受け流されたか。俺様は再び飛び退き、正面から下段を蹴ると、膝で見事に防がれた。
今の俺様は獲物を狩る鷹。可能な限り素早く動き、女の虚を突き、打撃を放つ。結果の成否は問わず、深追いはせず、距離を取る。それを計十度繰り返す。
だが、九度の狩りを女は見切った。背後を取って察知させ、また背後を取っても以下省略。
狩りを避けられるどころか、合わせて迎撃までしてきた。奇策で頭を狙った飛び蹴りもしてみたが、返し技を喰らわなかっただけ良しと言う結果だ。
十度目の狩り。

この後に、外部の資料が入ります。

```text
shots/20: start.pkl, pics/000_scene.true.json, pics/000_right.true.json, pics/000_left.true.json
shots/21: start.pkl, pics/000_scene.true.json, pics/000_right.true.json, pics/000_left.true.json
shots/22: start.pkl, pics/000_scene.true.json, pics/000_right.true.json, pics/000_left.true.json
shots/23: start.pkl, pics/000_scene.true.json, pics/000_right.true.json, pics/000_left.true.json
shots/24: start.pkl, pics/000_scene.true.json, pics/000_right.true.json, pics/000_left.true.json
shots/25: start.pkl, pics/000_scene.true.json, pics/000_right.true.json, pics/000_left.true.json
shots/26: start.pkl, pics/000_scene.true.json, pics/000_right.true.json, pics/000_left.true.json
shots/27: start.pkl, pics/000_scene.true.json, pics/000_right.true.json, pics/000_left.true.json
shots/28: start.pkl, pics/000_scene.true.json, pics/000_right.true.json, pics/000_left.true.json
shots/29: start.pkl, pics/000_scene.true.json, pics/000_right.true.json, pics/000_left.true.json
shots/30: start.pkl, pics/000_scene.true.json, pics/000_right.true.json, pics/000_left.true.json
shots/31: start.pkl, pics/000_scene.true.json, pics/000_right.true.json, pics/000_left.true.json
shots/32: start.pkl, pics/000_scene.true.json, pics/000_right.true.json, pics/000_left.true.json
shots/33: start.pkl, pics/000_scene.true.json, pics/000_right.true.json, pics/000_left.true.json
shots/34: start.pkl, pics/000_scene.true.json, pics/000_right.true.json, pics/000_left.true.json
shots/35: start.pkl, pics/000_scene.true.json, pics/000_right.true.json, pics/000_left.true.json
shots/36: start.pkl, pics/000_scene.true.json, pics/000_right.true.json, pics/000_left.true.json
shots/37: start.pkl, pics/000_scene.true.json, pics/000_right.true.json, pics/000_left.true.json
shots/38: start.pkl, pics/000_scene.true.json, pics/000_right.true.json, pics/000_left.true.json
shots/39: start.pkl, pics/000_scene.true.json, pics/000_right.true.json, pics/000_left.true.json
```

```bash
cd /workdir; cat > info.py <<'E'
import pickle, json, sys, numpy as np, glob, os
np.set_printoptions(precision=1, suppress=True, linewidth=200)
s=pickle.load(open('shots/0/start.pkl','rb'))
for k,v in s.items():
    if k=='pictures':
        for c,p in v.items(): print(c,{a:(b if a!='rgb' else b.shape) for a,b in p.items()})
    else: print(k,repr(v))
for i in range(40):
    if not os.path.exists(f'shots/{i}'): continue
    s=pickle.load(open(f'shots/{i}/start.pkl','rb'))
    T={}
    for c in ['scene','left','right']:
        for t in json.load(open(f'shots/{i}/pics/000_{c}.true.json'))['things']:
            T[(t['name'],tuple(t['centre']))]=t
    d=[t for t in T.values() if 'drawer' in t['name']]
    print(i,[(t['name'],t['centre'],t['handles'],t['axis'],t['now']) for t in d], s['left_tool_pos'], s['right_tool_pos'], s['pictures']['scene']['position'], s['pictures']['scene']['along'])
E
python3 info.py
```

最後は正面から女を殴ろう。
床を蹴って真っ直ぐ女の正面に飛び込んだら、全身の力と言う力を引き出して踏み込み、握った拳を突き上げる。
女は腰を落とし、両手で受け止める気だ。いいぞ。史上最弱の俺様が放てる最速で最大の破壊力を喰らうがいい。
「無粋な奴だ」
女は唖然としていた。
俺様がぼんやりと白く発光する鞭をつかんでいたからだ。
拳を突き上げている最中、四次元以上の先である世界の向こう側、世界の境界として隣接している五次元から、俺様を狙う殺気を察知。
意志の力で心臓を止めて血の流れを断ち、拳どころか全身そのものを凍りつかせる。止めた心臓を動かし、雪解けるが如く動作を仕切り直す。
小さく歪んだ空間。遥か五次元先から狙い撃ってきた鞭を俺様が捕まえてやったのだ。
横槍を入れてきた無粋者はすぐ近くにいた。
女の姿形はしているが人間じゃない。
白くて眉目秀麗な顔だが、黒い白目に金色の瞳。長い髪は青白い。理想的な肉感をした身体の色は輝く赤銅色をし、黒を服みたいに配していた。古めかしい三角形の帽子をかぶり、マントを羽織り、尖った底の靴を履いて軍人じみている。
ほぉ、女は突然の事に唖然としたままかと思ったら、既に覇道の使い手としての凛とした面構えを取り戻し、俺様と同じ方を見ているか。
人間じゃない奴の口が笑うように開くと、肉食淡水魚みたいに刺々した歯が見える。